Дело же было в том, что тот самый Голицын, победитель Пугачева, позволил себе ударить офицера Шепелева палкой в строю, выражая свое недовольство по отношению к нему. Тот сначала смолчал, но через некоторое время уволился со службы и поехал в Москву к оному Голицыну требовать удовлетворения за поруганную честь. Тот не захотел поединка и получил пощечину от Шепелева. Голицын вызвал прислугу, и те вытолкали его и посадили в погреб. По оному поводу состоялся суд, по которому Голицына отправили в отставку. Тогда, недовольный таковым поворотом дела, Голицын, стал распространять слухи, что Шепелева подстрекал его друг Лавров, коего теперь Голицын собирался вызвать на дуэль. Слух дошел до Лаврова, и он ездил выяснять, в чем дело, но князь Голицын встретил его весьма грубо, за что и получил вызов от оскорбленного Лаврова. От шпаги его он и погиб. Дело дошло до императрицы. Лавров сначала был посажен в крепость, но после того как государыня, с помощью графа Григория Потемкина, разобралась в чем дело, был освобожден. Невеста покойного Голицына, фрейлина княжна Анна Волконская была безутешна. По оному поводу Екатерина писала Потемкину:
«Прочитав допрос майора Лаврова и сличая оный с письмом Ген-Пр. Кн Голицына, нахожу я тут разонствующие обстоятельства. Признаюсь, что вина Лаврова уменьшается в моих глазах, ибо Лавров, пришед в дом Князя Голицына с тем, чтоб требовать за старую обиду, офицерской чести противную, сатисфакцию, не изъясняя, однако, какую, и быв отозван в другую комнату, получил от Князя отпирательства, слова и побои горше прежних вместо удовольствия и удовлетворения. Был посажен в погреб, потом в избу и, наконец, в полицию, где и теперь под строгим арестом.

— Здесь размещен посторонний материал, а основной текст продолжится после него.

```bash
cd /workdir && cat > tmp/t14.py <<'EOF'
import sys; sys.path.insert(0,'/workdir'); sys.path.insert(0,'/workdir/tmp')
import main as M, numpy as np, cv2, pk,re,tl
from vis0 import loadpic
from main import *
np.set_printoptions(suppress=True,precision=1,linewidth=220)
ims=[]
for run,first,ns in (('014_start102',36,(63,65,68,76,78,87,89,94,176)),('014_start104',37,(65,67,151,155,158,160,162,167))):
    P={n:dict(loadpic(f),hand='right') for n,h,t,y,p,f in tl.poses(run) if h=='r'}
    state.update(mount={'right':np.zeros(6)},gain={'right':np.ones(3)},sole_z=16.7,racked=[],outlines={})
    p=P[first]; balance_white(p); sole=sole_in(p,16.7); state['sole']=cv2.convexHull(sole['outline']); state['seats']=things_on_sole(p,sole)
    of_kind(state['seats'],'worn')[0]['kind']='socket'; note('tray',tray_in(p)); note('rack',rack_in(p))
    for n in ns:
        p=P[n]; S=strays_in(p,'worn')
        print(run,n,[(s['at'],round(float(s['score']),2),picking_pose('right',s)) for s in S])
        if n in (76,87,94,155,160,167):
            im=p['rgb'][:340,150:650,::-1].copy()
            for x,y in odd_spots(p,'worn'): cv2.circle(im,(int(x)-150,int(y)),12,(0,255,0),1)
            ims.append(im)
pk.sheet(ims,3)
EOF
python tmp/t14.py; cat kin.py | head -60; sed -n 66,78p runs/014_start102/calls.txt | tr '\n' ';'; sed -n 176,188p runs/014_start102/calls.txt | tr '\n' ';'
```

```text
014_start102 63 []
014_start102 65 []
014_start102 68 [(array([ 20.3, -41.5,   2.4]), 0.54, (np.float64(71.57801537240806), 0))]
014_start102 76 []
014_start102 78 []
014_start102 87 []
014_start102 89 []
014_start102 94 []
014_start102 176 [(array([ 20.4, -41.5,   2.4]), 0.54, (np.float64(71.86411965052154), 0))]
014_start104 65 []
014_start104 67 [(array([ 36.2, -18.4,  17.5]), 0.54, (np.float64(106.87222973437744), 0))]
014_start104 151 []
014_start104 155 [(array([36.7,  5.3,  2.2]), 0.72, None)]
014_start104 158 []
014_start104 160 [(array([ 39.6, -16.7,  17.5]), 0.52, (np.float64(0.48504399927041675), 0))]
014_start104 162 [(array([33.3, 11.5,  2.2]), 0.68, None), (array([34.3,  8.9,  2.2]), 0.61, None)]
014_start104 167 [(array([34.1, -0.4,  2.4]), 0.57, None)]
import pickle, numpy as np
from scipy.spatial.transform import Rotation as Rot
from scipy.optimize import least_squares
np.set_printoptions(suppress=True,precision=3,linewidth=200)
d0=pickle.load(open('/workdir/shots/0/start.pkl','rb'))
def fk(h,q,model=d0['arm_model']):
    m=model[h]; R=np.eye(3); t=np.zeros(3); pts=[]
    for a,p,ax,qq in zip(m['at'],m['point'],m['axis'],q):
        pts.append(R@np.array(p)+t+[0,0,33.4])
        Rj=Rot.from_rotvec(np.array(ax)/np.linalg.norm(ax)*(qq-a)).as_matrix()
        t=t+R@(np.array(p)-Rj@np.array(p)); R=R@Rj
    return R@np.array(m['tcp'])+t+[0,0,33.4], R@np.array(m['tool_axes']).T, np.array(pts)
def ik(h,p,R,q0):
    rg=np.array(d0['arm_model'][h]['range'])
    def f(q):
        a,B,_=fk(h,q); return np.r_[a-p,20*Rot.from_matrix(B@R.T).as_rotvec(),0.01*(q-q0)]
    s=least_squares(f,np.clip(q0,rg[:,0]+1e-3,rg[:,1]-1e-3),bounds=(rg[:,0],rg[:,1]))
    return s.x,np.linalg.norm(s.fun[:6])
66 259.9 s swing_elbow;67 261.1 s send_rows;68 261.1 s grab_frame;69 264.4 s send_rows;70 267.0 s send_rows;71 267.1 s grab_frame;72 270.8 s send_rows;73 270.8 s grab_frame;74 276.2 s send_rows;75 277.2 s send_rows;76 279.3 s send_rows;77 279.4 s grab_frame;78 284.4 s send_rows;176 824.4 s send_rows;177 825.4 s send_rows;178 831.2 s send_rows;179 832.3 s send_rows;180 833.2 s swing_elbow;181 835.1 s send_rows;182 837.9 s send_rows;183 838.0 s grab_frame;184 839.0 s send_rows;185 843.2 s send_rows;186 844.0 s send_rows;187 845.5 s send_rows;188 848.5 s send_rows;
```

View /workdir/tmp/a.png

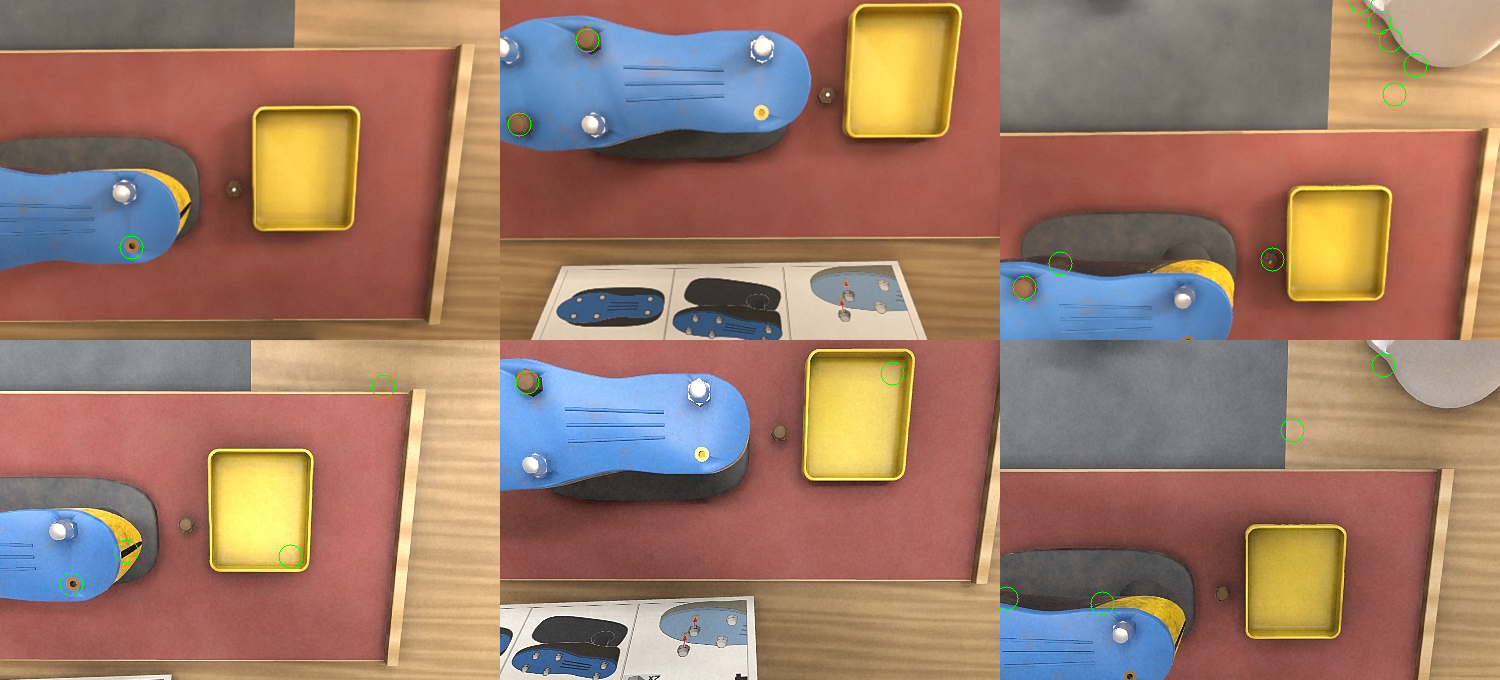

Я чаю, у нас нету места, которое о сем деле судить может с основанием, ибо в сем деле служба и честь смешаны и легко потерпеть могут. Для такого рода дел во Франции и только в одной Франции, помнится, установлено суд маршалов Франции.
Я б сердечно знать желала о сем мнение Фельдм Гр Румянцева, как сие дело кончить с честию. Пришло на ум, отдать на суд кавалерам Св. Георгия с таким предписанием, чтоб честь, служба и законы равно сохраняемы были, а презусом посадить Каменского Ген-Пол. Но незрела мысль еще».
Граф Кирилл Григорьевич Разумовский был чрезвычайно богат. Опричь того, что взял громадное приданое за женою, он получил огромное наследство после смерти брата Алексея. К тому же, обе императрицы – Елизавета и Екатерина пожаловали ему большие поместья в Малороссии. Долгая и роскошная жизнь его при дворе, вдали от имений, расстроила немало его состояние, но, тем не менее, оно оставалось значительным. Разумовский заботился о благосостоянии своих крестьян и даже интересовался вопросами, касающимися отношений крепостных людей к помещику. Он обещал дать в награждение тридцать пять червонных за решение предложенной Вольно-Экономическим обществом задачи о назначении земли под крестьянское тягло. Вдали от зоркого его глаза хозяйство, особенно в Малороссии, шло плохо.